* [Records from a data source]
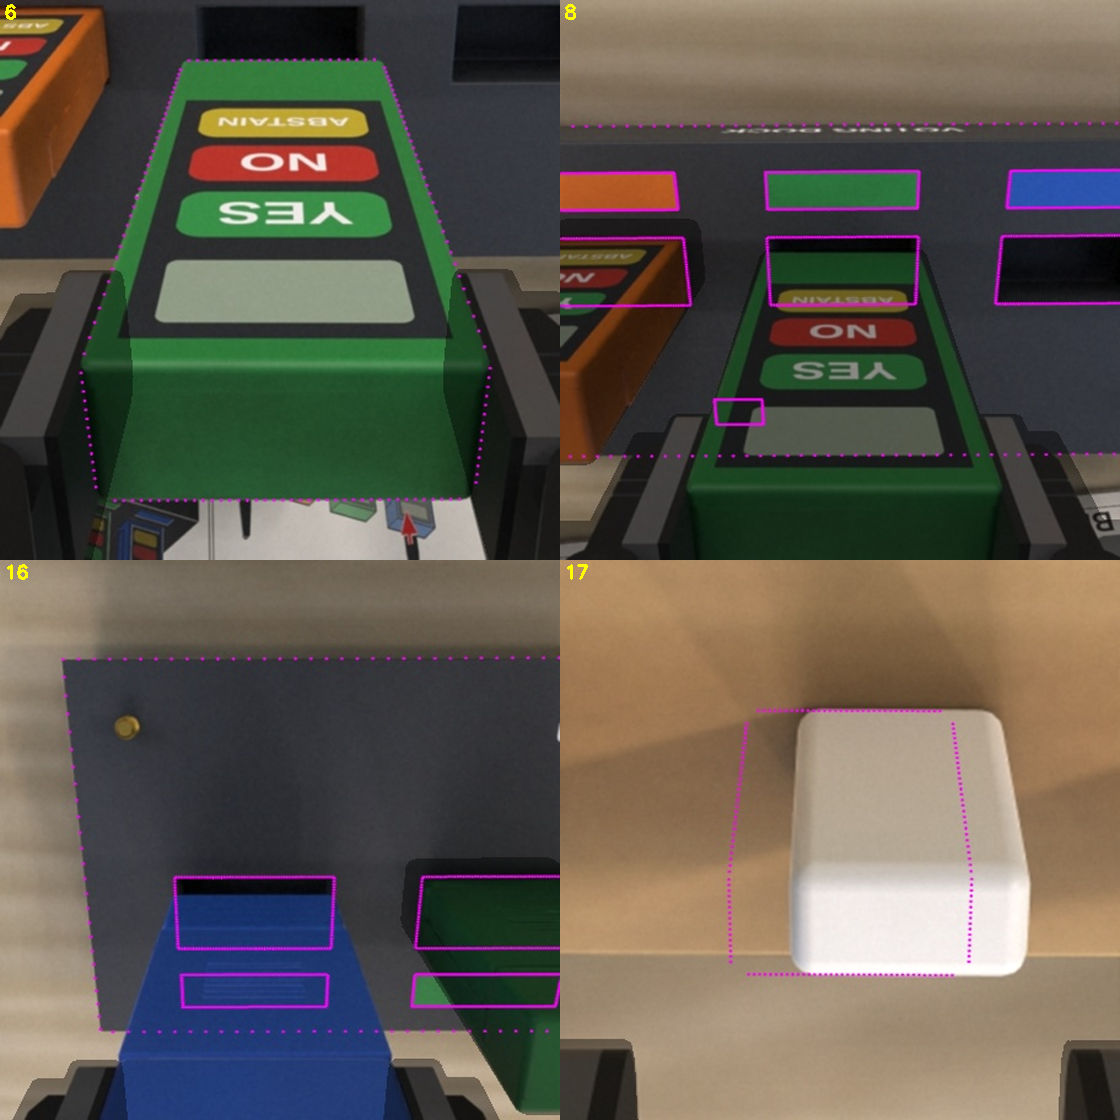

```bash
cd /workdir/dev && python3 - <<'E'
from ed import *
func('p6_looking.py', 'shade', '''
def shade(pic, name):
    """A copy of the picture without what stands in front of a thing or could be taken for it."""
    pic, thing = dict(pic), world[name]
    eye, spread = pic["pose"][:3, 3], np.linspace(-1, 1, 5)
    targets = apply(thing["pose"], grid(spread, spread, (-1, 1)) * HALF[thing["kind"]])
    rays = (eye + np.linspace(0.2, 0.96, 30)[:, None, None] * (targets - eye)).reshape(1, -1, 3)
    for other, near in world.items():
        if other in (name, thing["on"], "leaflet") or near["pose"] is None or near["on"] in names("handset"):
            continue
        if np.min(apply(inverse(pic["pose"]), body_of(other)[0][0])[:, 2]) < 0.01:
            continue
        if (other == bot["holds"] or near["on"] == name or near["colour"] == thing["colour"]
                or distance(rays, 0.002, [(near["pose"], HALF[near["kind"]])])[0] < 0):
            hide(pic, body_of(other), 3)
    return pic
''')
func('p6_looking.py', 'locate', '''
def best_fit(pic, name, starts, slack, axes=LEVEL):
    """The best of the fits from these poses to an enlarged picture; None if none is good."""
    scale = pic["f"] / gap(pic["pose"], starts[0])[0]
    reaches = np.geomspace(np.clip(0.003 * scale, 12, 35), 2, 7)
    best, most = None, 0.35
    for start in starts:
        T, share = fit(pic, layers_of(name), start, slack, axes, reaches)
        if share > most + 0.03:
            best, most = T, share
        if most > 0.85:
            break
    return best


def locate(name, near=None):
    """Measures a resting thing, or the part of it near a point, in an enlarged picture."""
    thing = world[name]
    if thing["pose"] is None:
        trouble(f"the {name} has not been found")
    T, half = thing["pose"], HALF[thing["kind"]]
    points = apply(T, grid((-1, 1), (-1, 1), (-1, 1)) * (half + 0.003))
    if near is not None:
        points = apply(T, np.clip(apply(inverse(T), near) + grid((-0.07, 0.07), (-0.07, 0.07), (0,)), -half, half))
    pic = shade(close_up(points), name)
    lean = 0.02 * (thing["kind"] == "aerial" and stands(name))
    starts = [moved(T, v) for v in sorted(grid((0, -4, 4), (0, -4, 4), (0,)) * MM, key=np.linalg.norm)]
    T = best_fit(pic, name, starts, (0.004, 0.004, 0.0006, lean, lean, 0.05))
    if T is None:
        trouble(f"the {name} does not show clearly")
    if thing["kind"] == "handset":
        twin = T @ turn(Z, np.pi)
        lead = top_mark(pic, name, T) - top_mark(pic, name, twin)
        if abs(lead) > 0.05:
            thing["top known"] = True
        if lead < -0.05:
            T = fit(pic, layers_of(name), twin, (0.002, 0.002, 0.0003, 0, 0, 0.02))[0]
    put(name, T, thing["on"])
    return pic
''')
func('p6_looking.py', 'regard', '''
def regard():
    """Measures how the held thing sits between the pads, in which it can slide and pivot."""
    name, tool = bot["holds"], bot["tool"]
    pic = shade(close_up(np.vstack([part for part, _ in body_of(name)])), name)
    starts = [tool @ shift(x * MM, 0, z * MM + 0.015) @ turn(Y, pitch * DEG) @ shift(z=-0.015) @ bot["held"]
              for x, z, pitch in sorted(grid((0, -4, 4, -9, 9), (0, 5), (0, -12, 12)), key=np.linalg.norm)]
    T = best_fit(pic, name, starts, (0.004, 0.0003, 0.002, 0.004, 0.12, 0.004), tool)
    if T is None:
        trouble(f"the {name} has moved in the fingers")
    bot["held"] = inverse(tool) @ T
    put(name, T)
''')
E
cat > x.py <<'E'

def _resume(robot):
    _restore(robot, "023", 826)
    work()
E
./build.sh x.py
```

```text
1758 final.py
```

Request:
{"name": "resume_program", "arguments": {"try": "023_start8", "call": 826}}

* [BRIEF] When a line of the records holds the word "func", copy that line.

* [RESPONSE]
func('p6_looking.py', 'shade', '''
func('p6_looking.py', 'locate', '''
func('p6_looking.py', 'regard', '''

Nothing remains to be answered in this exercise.